Since 2001, 326 historic buildings have been rehabilitated in 26 of the state’s 39 cities and towns using state historic tax credits.

Every dollar the state invests in a tax-credit project generates $10.53 in economic activity.

Nearly 60 percent of Rhode Island’s population growth since 2000 has occurred within local historic districts, which comprise only 1 percent of the state's land area.

Preservation is green, as the reuse of one 40,000-square-foot historic building is equivalent to taking 24 to 28 cars off the road and preserving 4.2 acres of open space.

“In 1956, Preservation Society founder Katherine Warren said, ‘Historic preservation is an economic asset as well as an aesthetic one.’ This report proves how visionary she really was,” Preservation Society of Newport County executive director Trudy Coxe said. “Historic preservation has become an important economic driver for the state and investing in our historic resources is a direct investment in our future.”

Funding for the study was provided by the van Beuren Charitable Foundation, Rhode Island Historical Preservation & Heritage Commission, and the National Trust for Historic Preservation.
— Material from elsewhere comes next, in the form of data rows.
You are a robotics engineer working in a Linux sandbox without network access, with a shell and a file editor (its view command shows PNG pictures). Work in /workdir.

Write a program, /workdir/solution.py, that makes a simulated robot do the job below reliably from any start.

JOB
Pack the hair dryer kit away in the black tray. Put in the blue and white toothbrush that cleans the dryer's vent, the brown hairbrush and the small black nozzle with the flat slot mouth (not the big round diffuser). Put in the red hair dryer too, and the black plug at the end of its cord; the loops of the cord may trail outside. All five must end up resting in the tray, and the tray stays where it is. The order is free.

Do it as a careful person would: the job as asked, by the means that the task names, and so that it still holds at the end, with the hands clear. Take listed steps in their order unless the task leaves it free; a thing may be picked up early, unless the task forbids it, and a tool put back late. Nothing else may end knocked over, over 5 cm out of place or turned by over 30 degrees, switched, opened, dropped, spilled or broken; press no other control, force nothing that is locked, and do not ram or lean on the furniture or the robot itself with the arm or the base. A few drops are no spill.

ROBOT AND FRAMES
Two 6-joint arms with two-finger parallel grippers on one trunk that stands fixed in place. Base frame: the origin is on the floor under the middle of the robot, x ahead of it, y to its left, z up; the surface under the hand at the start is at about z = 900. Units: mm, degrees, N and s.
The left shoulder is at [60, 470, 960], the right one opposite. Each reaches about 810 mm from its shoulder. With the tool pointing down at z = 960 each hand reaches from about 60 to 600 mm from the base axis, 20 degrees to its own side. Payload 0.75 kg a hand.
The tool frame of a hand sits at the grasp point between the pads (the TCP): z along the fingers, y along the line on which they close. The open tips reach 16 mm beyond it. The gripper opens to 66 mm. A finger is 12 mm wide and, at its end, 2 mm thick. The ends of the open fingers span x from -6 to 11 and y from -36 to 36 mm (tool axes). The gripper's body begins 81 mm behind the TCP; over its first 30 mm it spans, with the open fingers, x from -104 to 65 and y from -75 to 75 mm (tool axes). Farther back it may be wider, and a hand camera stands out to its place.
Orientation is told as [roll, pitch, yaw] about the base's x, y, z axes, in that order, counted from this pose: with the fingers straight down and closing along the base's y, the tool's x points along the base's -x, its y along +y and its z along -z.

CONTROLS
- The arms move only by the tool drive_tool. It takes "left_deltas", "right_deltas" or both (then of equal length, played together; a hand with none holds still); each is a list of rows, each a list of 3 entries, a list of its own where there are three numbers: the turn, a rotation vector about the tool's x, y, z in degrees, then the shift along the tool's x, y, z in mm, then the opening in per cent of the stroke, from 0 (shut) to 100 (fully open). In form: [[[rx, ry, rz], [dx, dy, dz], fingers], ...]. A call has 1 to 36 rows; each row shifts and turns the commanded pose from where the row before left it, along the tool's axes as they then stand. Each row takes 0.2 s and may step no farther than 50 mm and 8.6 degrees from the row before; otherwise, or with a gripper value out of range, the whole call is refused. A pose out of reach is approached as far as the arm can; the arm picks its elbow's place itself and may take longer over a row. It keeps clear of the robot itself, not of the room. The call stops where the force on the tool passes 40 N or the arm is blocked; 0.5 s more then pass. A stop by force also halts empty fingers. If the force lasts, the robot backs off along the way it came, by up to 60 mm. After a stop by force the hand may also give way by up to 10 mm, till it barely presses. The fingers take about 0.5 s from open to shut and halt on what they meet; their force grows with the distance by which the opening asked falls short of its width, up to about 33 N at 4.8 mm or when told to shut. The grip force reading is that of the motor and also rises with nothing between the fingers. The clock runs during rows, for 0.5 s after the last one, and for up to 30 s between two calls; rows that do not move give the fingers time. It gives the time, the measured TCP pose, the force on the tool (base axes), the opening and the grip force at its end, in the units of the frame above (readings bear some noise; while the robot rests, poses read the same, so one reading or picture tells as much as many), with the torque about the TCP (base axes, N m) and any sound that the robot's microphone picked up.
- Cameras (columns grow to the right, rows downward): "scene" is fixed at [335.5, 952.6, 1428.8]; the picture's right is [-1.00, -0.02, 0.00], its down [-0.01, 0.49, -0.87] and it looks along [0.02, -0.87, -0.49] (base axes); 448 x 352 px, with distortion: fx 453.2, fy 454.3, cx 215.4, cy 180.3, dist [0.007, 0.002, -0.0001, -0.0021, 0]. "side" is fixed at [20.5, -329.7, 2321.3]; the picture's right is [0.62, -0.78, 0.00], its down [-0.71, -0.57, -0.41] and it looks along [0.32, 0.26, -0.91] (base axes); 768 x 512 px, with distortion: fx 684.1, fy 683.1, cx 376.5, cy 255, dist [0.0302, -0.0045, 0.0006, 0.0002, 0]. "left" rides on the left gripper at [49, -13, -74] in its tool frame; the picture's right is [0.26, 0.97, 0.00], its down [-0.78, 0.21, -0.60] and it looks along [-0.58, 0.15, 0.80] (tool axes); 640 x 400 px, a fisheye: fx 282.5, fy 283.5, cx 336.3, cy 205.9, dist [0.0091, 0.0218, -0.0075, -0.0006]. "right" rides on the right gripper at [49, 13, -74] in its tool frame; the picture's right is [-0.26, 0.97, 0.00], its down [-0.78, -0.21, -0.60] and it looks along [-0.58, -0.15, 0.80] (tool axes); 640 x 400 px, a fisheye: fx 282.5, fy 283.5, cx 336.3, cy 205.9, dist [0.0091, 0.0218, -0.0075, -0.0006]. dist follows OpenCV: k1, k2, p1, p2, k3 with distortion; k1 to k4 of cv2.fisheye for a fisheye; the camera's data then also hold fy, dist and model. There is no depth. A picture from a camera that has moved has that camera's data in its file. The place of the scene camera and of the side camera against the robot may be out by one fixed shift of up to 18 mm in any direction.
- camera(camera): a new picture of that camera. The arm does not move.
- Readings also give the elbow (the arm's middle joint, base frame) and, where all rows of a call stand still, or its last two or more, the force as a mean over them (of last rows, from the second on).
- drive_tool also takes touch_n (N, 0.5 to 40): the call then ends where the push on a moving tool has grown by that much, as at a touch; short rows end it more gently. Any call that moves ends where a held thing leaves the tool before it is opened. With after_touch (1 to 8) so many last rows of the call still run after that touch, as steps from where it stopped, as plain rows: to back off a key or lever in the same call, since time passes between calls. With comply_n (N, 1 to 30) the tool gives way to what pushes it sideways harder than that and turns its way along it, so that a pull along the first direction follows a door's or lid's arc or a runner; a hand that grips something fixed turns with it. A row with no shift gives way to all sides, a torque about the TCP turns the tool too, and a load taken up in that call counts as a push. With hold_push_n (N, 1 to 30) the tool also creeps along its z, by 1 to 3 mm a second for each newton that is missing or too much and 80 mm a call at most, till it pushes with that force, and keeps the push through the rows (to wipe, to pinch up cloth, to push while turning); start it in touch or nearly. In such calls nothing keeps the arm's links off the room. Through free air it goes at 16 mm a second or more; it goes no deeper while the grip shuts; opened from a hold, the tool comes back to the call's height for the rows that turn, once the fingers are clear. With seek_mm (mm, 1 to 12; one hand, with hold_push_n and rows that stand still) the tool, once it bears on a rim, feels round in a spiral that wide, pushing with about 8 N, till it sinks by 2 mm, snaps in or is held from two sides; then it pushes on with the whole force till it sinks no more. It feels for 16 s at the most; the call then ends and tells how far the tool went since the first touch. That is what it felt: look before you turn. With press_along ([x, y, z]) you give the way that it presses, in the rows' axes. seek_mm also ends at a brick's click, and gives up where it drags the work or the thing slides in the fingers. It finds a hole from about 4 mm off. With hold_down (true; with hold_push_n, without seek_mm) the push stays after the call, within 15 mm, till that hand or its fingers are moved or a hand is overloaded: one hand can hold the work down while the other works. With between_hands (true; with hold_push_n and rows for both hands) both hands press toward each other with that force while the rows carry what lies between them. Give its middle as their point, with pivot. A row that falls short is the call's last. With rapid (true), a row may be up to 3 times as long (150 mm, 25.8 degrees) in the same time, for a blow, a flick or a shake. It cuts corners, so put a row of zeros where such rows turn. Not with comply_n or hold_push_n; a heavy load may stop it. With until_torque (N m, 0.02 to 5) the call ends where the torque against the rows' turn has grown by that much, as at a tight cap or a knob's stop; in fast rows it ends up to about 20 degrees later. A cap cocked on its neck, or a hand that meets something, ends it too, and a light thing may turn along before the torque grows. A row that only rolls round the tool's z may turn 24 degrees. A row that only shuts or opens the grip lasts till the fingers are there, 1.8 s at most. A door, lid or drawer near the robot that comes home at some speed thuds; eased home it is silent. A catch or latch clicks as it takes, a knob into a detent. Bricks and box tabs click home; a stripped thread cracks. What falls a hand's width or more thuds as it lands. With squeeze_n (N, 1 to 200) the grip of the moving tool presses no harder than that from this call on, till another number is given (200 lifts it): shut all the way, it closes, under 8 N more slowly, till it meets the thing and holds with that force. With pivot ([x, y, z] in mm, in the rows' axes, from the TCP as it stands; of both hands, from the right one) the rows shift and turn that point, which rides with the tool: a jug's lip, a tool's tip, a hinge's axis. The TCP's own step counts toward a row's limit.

Washington, D.C.-based PlaceEconomics is a private sector firm with three decades of experience analyzing the economic impacts of historic preservation.

An all-day conference scheduled for next week will also address the impacts of historic preservation on Rhode Island’s economy.

Grow Smart Rhode Island’s annual Power of Place Summit, March 29 at the Rhode Island Convention Center in downtown Providence, will explore how the state with the “greatest concentration” of historic buildings and neighborhoods in America can capitalize more fully on this strategic asset.

The conversation will attempt to answer this question: How can Rhode Island regain its momentum for redeveloping historic buildings and neighborhoods?

Discussion panelists are: Scott Wolf, Grow Smart’s executive director; Kristin DeKuiper, partner at Holland & Knight LLP; state Rep. Kenneth Marshall, D-Bristol; Kaity Ryan, deputy chief of staff for Preservation Society of Newport County; Clark Schoettle, executive director of the Providence Revolving Fund; and Talmage from Preserve Rhode Island.

Beginning in 2002, the “pace of breathing new life into our state’s bountiful supply of old historic buildings increased when Rhode Island stepped up with an ambitious State Historic Tax Credit program to supplement a similar tax credit at the federal level,” according to Grow Smart.

“Entrepreneurs responded by fixing and re-purposing hundreds of historic buildings — many underutilized or vacant.”

The result attracted new people, business, jobs and vitality to historic centers across Rhode Island. However, momentum slowed when the program was eliminated in 2008 and then was reinstated with limited funding in 2013.

Currently, 32 projects representing a proposed quarter-billion-dollar investment in  Rhode Island’s economy remain on the program’s waiting list, according to Grow Smart.